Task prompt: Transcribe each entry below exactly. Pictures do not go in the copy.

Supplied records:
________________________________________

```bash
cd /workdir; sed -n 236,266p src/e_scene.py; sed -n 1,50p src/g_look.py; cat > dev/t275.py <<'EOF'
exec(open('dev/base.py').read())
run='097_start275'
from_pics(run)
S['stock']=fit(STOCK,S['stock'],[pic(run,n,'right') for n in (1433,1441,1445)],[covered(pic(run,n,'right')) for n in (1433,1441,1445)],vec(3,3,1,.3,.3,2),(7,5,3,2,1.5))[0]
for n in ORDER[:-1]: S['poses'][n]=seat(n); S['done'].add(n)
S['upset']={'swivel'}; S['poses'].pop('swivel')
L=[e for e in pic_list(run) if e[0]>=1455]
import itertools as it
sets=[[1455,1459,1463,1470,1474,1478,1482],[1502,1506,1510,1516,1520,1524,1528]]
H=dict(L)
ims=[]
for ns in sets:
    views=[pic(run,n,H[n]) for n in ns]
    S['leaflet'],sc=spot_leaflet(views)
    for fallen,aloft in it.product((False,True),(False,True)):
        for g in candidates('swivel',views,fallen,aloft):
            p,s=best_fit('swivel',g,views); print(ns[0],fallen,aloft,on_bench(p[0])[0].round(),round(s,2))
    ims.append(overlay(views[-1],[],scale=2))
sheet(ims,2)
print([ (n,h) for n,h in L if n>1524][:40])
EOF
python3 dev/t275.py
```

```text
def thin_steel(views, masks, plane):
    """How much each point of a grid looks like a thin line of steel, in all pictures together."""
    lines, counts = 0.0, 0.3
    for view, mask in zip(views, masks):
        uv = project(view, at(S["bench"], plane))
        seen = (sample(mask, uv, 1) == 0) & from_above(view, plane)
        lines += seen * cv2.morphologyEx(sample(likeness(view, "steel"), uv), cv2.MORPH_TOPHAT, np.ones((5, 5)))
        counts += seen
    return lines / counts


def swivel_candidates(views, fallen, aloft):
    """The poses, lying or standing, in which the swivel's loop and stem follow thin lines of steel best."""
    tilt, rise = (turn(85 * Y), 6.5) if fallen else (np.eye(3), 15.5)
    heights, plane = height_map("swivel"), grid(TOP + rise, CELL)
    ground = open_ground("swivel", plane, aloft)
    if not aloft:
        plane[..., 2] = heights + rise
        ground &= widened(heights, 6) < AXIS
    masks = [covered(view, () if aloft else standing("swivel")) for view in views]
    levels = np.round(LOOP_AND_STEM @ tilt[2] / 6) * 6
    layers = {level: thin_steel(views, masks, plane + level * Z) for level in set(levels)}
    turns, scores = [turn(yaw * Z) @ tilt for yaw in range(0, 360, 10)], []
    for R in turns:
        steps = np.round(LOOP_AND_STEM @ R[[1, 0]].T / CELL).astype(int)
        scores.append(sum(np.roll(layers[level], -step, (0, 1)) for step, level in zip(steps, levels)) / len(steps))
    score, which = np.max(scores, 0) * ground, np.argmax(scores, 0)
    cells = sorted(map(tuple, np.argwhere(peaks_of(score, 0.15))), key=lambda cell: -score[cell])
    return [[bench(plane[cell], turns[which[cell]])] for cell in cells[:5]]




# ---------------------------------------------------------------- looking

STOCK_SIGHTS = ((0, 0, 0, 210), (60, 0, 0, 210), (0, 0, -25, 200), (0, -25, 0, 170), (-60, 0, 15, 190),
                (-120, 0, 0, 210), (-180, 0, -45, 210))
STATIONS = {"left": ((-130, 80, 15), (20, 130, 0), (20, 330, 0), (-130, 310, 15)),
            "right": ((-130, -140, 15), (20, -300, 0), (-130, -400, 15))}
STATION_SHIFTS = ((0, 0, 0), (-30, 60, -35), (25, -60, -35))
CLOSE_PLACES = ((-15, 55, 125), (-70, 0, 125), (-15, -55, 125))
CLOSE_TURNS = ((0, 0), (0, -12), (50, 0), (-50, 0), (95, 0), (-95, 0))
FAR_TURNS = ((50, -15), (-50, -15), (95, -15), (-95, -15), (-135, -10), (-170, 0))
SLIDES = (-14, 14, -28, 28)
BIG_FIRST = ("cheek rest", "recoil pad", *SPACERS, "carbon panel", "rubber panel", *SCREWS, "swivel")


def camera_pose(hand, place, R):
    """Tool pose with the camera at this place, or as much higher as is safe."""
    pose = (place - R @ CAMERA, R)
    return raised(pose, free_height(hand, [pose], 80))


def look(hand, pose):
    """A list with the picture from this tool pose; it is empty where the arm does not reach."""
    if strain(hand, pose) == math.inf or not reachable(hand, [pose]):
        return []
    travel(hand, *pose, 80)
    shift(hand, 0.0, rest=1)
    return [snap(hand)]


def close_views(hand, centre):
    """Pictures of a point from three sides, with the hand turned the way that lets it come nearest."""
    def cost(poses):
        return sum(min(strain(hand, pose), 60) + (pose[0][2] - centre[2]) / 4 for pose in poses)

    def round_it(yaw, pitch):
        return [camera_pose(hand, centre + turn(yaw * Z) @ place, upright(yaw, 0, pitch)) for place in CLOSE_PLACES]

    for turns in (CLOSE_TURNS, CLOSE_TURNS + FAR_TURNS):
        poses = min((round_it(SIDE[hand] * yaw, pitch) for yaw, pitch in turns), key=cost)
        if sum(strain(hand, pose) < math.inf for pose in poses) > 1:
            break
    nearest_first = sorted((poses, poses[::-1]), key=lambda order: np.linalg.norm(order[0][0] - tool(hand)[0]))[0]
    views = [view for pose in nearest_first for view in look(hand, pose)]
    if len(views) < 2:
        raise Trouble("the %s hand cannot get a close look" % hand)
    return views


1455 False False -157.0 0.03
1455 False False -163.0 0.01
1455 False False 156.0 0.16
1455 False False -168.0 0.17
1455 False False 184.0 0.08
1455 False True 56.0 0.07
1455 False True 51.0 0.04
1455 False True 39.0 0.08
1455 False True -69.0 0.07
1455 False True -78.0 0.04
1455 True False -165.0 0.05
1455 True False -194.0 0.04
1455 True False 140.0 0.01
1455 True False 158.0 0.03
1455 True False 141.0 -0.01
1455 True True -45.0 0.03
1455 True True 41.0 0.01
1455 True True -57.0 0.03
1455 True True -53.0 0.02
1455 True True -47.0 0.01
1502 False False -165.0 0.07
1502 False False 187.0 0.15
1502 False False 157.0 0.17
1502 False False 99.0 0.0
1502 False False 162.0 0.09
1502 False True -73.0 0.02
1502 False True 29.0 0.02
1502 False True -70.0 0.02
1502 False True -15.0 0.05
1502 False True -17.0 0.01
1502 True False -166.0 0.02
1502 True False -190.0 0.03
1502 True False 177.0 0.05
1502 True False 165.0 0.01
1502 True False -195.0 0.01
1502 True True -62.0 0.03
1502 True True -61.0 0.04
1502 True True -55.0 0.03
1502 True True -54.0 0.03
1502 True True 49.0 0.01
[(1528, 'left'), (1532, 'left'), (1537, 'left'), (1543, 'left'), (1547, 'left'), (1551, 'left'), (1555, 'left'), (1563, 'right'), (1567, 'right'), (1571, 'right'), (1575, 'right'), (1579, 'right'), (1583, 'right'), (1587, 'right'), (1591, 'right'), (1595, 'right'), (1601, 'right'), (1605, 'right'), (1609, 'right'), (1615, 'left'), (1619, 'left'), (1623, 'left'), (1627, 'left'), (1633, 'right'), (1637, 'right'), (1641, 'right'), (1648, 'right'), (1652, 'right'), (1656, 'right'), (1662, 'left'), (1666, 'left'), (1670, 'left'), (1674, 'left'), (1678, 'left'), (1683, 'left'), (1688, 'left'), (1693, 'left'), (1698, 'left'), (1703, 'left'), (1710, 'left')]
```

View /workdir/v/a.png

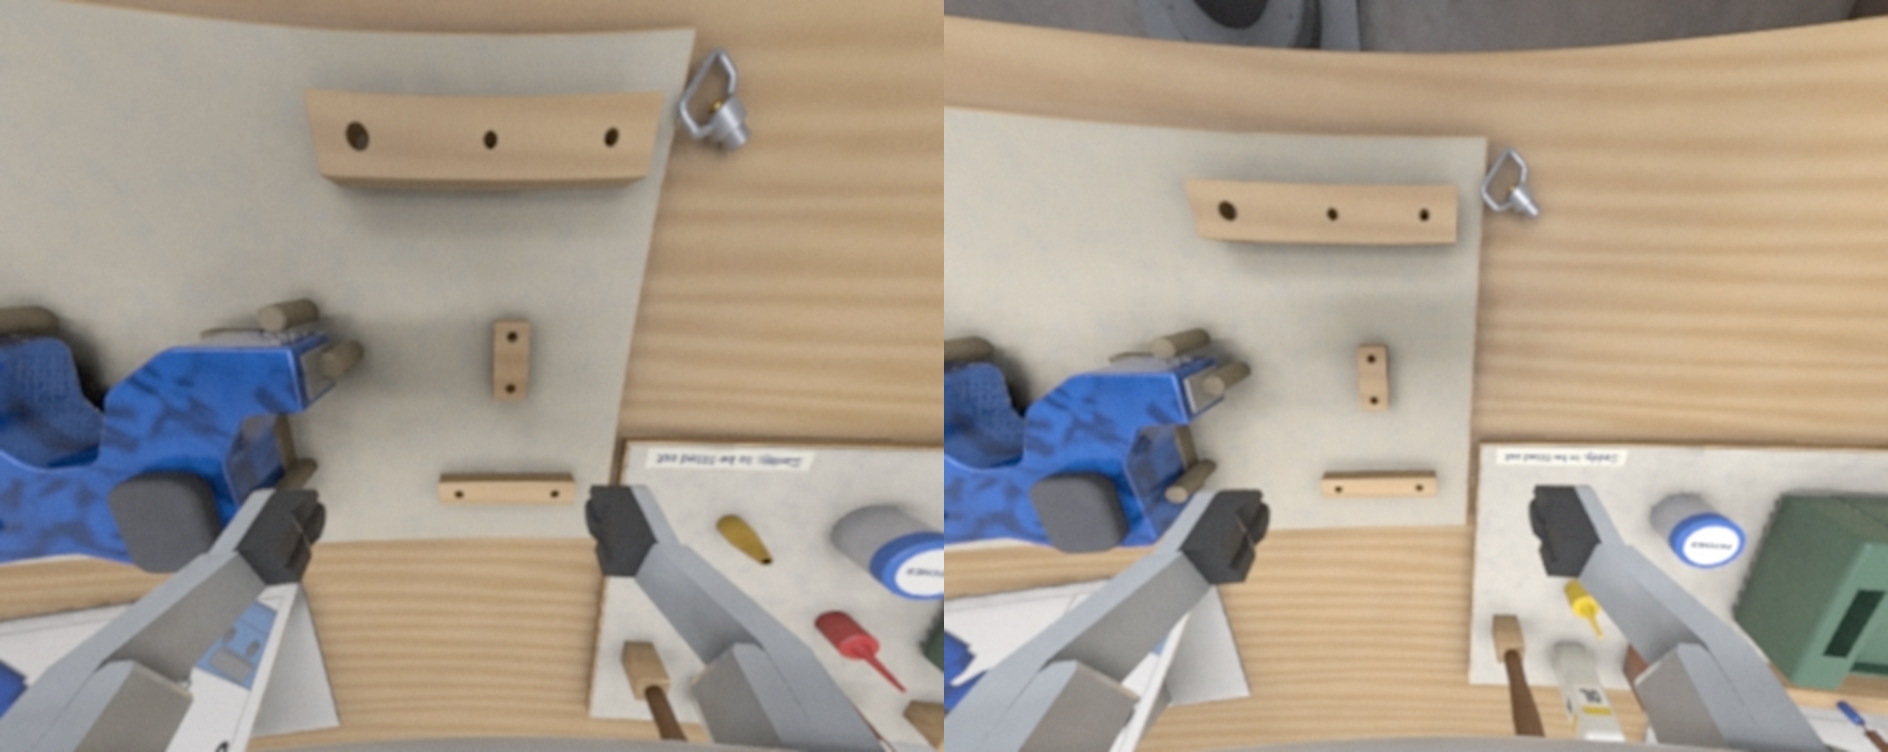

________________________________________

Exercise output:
```bash
cd /workdir; sed -n 236,266p src/e_scene.py; sed -n 1,50p src/g_look.py; cat > dev/t275.py <<'EOF'
exec(open('dev/base.py').read())
run='097_start275'
from_pics(run)
S['stock']=fit(STOCK,S['stock'],[pic(run,n,'right') for n in (1433,1441,1445)],[covered(pic(run,n,'right')) for n in (1433,1441,1445)],vec(3,3,1,.3,.3,2),(7,5,3,2,1.5))[0]
for n in ORDER[:-1]: S['poses'][n]=seat(n); S['done'].add(n)
S['upset']={'swivel'}; S['poses'].pop('swivel')
L=[e for e in pic_list(run) if e[0]>=1455]
import itertools as it
sets=[[1455,1459,1463,1470,1474,1478,1482],[1502,1506,1510,1516,1520,1524,1528]]
H=dict(L)
ims=[]
for ns in sets:
    views=[pic(run,n,H[n]) for n in ns]
    S['leaflet'],sc=spot_leaflet(views)
    for fallen,aloft in it.product((False,True),(False,True)):
        for g in candidates('swivel',views,fallen,aloft):
            p,s=best_fit('swivel',g,views); print(ns[0],fallen,aloft,on_bench(p[0])[0].round(),round(s,2))
    ims.append(overlay(views[-1],[],scale=2))
sheet(ims,2)
print([ (n,h) for n,h in L if n>1524][:40])
EOF
python3 dev/t275.py
```

```text
def thin_steel(views, masks, plane):
    """How much each point of a grid looks like a thin line of steel, in all pictures together."""
    lines, counts = 0.0, 0.3
    for view, mask in zip(views, masks):
        uv = project(view, at(S["bench"], plane))
        seen = (sample(mask, uv, 1) == 0) & from_above(view, plane)
        lines += seen * cv2.morphologyEx(sample(likeness(view, "steel"), uv), cv2.MORPH_TOPHAT, np.ones((5, 5)))
        counts += seen
    return lines / counts


def swivel_candidates(views, fallen, aloft):
    """The poses, lying or standing, in which the swivel's loop and stem follow thin lines of steel best."""
    tilt, rise = (turn(85 * Y), 6.5) if fallen else (np.eye(3), 15.5)
    heights, plane = height_map("swivel"), grid(TOP + rise, CELL)
    ground = open_ground("swivel", plane, aloft)
    if not aloft:
        plane[..., 2] = heights + rise
        ground &= widened(heights, 6) < AXIS
    masks = [covered(view, () if aloft else standing("swivel")) for view in views]
    levels = np.round(LOOP_AND_STEM @ tilt[2] / 6) * 6
    layers = {level: thin_steel(views, masks, plane + level * Z) for level in set(levels)}
    turns, scores = [turn(yaw * Z) @ tilt for yaw in range(0, 360, 10)], []
    for R in turns:
        steps = np.round(LOOP_AND_STEM @ R[[1, 0]].T / CELL).astype(int)
        scores.append(sum(np.roll(layers[level], -step, (0, 1)) for step, level in zip(steps, levels)) / len(steps))
    score, which = np.max(scores, 0) * ground, np.argmax(scores, 0)
    cells = sorted(map(tuple, np.argwhere(peaks_of(score, 0.15))), key=lambda cell: -score[cell])
    return [[bench(plane[cell], turns[which[cell]])] for cell in cells[:5]]




# ---------------------------------------------------------------- looking

STOCK_SIGHTS = ((0, 0, 0, 210), (60, 0, 0, 210), (0, 0, -25, 200), (0, -25, 0, 170), (-60, 0, 15, 190),
                (-120, 0, 0, 210), (-180, 0, -45, 210))
STATIONS = {"left": ((-130, 80, 15), (20, 130, 0), (20, 330, 0), (-130, 310, 15)),
            "right": ((-130, -140, 15), (20, -300, 0), (-130, -400, 15))}
STATION_SHIFTS = ((0, 0, 0), (-30, 60, -35), (25, -60, -35))
CLOSE_PLACES = ((-15, 55, 125), (-70, 0, 125), (-15, -55, 125))
CLOSE_TURNS = ((0, 0), (0, -12), (50, 0), (-50, 0), (95, 0), (-95, 0))
FAR_TURNS = ((50, -15), (-50, -15), (95, -15), (-95, -15), (-135, -10), (-170, 0))
SLIDES = (-14, 14, -28, 28)
BIG_FIRST = ("cheek rest", "recoil pad", *SPACERS, "carbon panel", "rubber panel", *SCREWS, "swivel")


def camera_pose(hand, place, R):
    """Tool pose with the camera at this place, or as much higher as is safe."""
    pose = (place - R @ CAMERA, R)
    return raised(pose, free_height(hand, [pose], 80))


def look(hand, pose):
    """A list with the picture from this tool pose; it is empty where the arm does not reach."""
    if strain(hand, pose) == math.inf or not reachable(hand, [pose]):
        return []
    travel(hand, *pose, 80)
    shift(hand, 0.0, rest=1)
    return [snap(hand)]


def close_views(hand, centre):
    """Pictures of a point from three sides, with the hand turned the way that lets it come nearest."""
    def cost(poses):
        return sum(min(strain(hand, pose), 60) + (pose[0][2] - centre[2]) / 4 for pose in poses)

    def round_it(yaw, pitch):
        return [camera_pose(hand, centre + turn(yaw * Z) @ place, upright(yaw, 0, pitch)) for place in CLOSE_PLACES]

    for turns in (CLOSE_TURNS, CLOSE_TURNS + FAR_TURNS):
        poses = min((round_it(SIDE[hand] * yaw, pitch) for yaw, pitch in turns), key=cost)
        if sum(strain(hand, pose) < math.inf for pose in poses) > 1:
            break
    nearest_first = sorted((poses, poses[::-1]), key=lambda order: np.linalg.norm(order[0][0] - tool(hand)[0]))[0]
    views = [view for pose in nearest_first for view in look(hand, pose)]
    if len(views) < 2:
        raise Trouble("the %s hand cannot get a close look" % hand)
    return views


1455 False False -157.0 0.03
1455 False False -163.0 0.01
1455 False False 156.0 0.16
1455 False False -168.0 0.17
1455 False False 184.0 0.08
1455 False True 56.0 0.07
1455 False True 51.0 0.04
1455 False True 39.0 0.08
1455 False True -69.0 0.07
1455 False True -78.0 0.04
1455 True False -165.0 0.05
1455 True False -194.0 0.04
1455 True False 140.0 0.01
1455 True False 158.0 0.03
1455 True False 141.0 -0.01
1455 True True -45.0 0.03
1455 True True 41.0 0.01
1455 True True -57.0 0.03
1455 True True -53.0 0.02
1455 True True -47.0 0.01
1502 False False -165.0 0.07
1502 False False 187.0 0.15
1502 False False 157.0 0.17
1502 False False 99.0 0.0
1502 False False 162.0 0.09
1502 False True -73.0 0.02
1502 False True 29.0 0.02
1502 False True -70.0 0.02
1502 False True -15.0 0.05
1502 False True -17.0 0.01
1502 True False -166.0 0.02
1502 True False -190.0 0.03
1502 True False 177.0 0.05
1502 True False 165.0 0.01
1502 True False -195.0 0.01
1502 True True -62.0 0.03
1502 True True -61.0 0.04
1502 True True -55.0 0.03
1502 True True -54.0 0.03
1502 True True 49.0 0.01
[(1528, 'left'), (1532, 'left'), (1537, 'left'), (1543, 'left'), (1547, 'left'), (1551, 'left'), (1555, 'left'), (1563, 'right'), (1567, 'right'), (1571, 'right'), (1575, 'right'), (1579, 'right'), (1583, 'right'), (1587, 'right'), (1591, 'right'), (1595, 'right'), (1601, 'right'), (1605, 'right'), (1609, 'right'), (1615, 'left'), (1619, 'left'), (1623, 'left'), (1627, 'left'), (1633, 'right'), (1637, 'right'), (1641, 'right'), (1648, 'right'), (1652, 'right'), (1656, 'right'), (1662, 'left'), (1666, 'left'), (1670, 'left'), (1674, 'left'), (1678, 'left'), (1683, 'left'), (1688, 'left'), (1693, 'left'), (1698, 'left'), (1703, 'left'), (1710, 'left')]
```

View /workdir/v/a.png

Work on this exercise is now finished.